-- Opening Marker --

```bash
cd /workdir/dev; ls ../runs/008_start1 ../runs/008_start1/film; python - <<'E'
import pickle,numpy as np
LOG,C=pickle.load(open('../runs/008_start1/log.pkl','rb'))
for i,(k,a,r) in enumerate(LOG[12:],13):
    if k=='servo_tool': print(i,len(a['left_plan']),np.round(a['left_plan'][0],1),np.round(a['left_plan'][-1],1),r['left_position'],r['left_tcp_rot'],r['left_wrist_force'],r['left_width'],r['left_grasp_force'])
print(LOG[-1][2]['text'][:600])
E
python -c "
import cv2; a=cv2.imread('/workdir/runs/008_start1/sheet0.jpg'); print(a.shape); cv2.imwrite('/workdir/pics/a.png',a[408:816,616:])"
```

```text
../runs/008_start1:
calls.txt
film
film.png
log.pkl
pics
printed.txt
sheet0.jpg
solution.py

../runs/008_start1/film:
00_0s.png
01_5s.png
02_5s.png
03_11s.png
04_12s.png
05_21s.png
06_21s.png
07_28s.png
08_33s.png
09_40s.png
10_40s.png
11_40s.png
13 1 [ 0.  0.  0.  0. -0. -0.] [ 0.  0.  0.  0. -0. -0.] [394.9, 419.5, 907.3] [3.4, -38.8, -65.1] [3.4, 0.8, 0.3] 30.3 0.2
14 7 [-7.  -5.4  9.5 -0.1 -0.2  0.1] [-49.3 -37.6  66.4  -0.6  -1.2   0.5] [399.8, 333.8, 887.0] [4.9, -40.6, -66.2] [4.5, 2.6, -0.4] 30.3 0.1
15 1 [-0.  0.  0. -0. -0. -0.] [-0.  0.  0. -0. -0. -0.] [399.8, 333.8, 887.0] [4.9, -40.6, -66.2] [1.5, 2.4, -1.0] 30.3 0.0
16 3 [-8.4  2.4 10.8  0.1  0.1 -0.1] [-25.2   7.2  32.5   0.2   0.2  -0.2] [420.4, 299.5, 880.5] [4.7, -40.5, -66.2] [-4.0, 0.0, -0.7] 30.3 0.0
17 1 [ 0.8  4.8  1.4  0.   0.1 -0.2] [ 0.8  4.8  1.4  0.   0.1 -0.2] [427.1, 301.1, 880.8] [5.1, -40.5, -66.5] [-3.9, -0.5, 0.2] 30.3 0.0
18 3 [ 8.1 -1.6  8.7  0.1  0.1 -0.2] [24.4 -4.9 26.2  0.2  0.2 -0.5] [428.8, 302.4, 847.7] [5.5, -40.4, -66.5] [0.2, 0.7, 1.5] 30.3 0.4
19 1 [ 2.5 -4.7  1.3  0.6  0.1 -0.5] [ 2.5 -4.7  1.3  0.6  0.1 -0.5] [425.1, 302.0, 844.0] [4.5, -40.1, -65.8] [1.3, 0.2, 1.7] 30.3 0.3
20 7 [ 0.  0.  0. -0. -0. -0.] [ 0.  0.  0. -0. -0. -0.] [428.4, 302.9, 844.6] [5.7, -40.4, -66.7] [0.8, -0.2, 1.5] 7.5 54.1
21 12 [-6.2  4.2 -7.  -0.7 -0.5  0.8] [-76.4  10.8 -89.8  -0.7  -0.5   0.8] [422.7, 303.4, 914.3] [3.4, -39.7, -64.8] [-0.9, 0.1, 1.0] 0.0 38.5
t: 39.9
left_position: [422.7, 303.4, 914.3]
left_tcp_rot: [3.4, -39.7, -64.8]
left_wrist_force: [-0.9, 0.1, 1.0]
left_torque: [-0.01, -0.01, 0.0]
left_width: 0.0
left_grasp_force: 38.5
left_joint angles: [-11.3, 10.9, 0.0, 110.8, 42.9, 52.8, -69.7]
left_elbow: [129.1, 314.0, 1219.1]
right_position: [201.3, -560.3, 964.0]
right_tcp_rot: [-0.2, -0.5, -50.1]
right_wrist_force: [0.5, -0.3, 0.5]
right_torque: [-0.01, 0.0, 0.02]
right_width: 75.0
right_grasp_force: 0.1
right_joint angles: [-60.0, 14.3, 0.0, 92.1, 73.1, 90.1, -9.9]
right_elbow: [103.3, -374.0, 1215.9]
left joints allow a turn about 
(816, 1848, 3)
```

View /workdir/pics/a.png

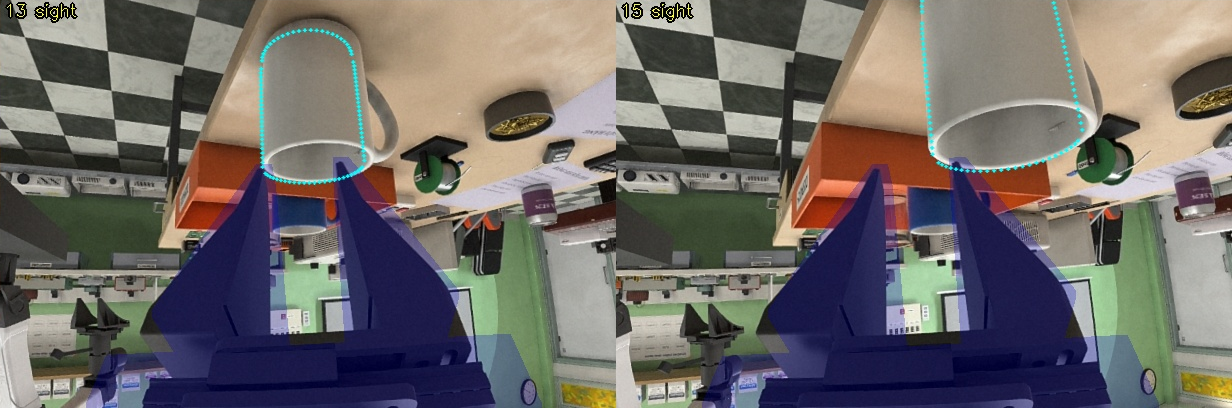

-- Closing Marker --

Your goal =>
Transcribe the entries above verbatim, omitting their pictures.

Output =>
```bash
cd /workdir/dev; ls ../runs/008_start1 ../runs/008_start1/film; python - <<'E'
import pickle,numpy as np
LOG,C=pickle.load(open('../runs/008_start1/log.pkl','rb'))
for i,(k,a,r) in enumerate(LOG[12:],13):
    if k=='servo_tool': print(i,len(a['left_plan']),np.round(a['left_plan'][0],1),np.round(a['left_plan'][-1],1),r['left_position'],r['left_tcp_rot'],r['left_wrist_force'],r['left_width'],r['left_grasp_force'])
print(LOG[-1][2]['text'][:600])
E
python -c "
import cv2; a=cv2.imread('/workdir/runs/008_start1/sheet0.jpg'); print(a.shape); cv2.imwrite('/workdir/pics/a.png',a[408:816,616:])"
```

```text
../runs/008_start1:
calls.txt
film
film.png
log.pkl
pics
printed.txt
sheet0.jpg
solution.py

../runs/008_start1/film:
00_0s.png
01_5s.png
02_5s.png
03_11s.png
04_12s.png
05_21s.png
06_21s.png
07_28s.png
08_33s.png
09_40s.png
10_40s.png
11_40s.png
13 1 [ 0.  0.  0.  0. -0. -0.] [ 0.  0.  0.  0. -0. -0.] [394.9, 419.5, 907.3] [3.4, -38.8, -65.1] [3.4, 0.8, 0.3] 30.3 0.2
14 7 [-7.  -5.4  9.5 -0.1 -0.2  0.1] [-49.3 -37.6  66.4  -0.6  -1.2   0.5] [399.8, 333.8, 887.0] [4.9, -40.6, -66.2] [4.5, 2.6, -0.4] 30.3 0.1
15 1 [-0.  0.  0. -0. -0. -0.] [-0.  0.  0. -0. -0. -0.] [399.8, 333.8, 887.0] [4.9, -40.6, -66.2] [1.5, 2.4, -1.0] 30.3 0.0
16 3 [-8.4  2.4 10.8  0.1  0.1 -0.1] [-25.2   7.2  32.5   0.2   0.2  -0.2] [420.4, 299.5, 880.5] [4.7, -40.5, -66.2] [-4.0, 0.0, -0.7] 30.3 0.0
17 1 [ 0.8  4.8  1.4  0.   0.1 -0.2] [ 0.8  4.8  1.4  0.   0.1 -0.2] [427.1, 301.1, 880.8] [5.1, -40.5, -66.5] [-3.9, -0.5, 0.2] 30.3 0.0
18 3 [ 8.1 -1.6  8.7  0.1  0.1 -0.2] [24.4 -4.9 26.2  0.2  0.2 -0.5] [428.8, 302.4, 847.7] [5.5, -40.4, -66.5] [0.2, 0.7, 1.5] 30.3 0.4
19 1 [ 2.5 -4.7  1.3  0.6  0.1 -0.5] [ 2.5 -4.7  1.3  0.6  0.1 -0.5] [425.1, 302.0, 844.0] [4.5, -40.1, -65.8] [1.3, 0.2, 1.7] 30.3 0.3
20 7 [ 0.  0.  0. -0. -0. -0.] [ 0.  0.  0. -0. -0. -0.] [428.4, 302.9, 844.6] [5.7, -40.4, -66.7] [0.8, -0.2, 1.5] 7.5 54.1
21 12 [-6.2  4.2 -7.  -0.7 -0.5  0.8] [-76.4  10.8 -89.8  -0.7  -0.5   0.8] [422.7, 303.4, 914.3] [3.4, -39.7, -64.8] [-0.9, 0.1, 1.0] 0.0 38.5
t: 39.9
left_position: [422.7, 303.4, 914.3]
left_tcp_rot: [3.4, -39.7, -64.8]
left_wrist_force: [-0.9, 0.1, 1.0]
left_torque: [-0.01, -0.01, 0.0]
left_width: 0.0
left_grasp_force: 38.5
left_joint angles: [-11.3, 10.9, 0.0, 110.8, 42.9, 52.8, -69.7]
left_elbow: [129.1, 314.0, 1219.1]
right_position: [201.3, -560.3, 964.0]
right_tcp_rot: [-0.2, -0.5, -50.1]
right_wrist_force: [0.5, -0.3, 0.5]
right_torque: [-0.01, 0.0, 0.02]
right_width: 75.0
right_grasp_force: 0.1
right_joint angles: [-60.0, 14.3, 0.0, 92.1, 73.1, 90.1, -9.9]
right_elbow: [103.3, -374.0, 1215.9]
left joints allow a turn about 
(816, 1848, 3)
```

View /workdir/pics/a.png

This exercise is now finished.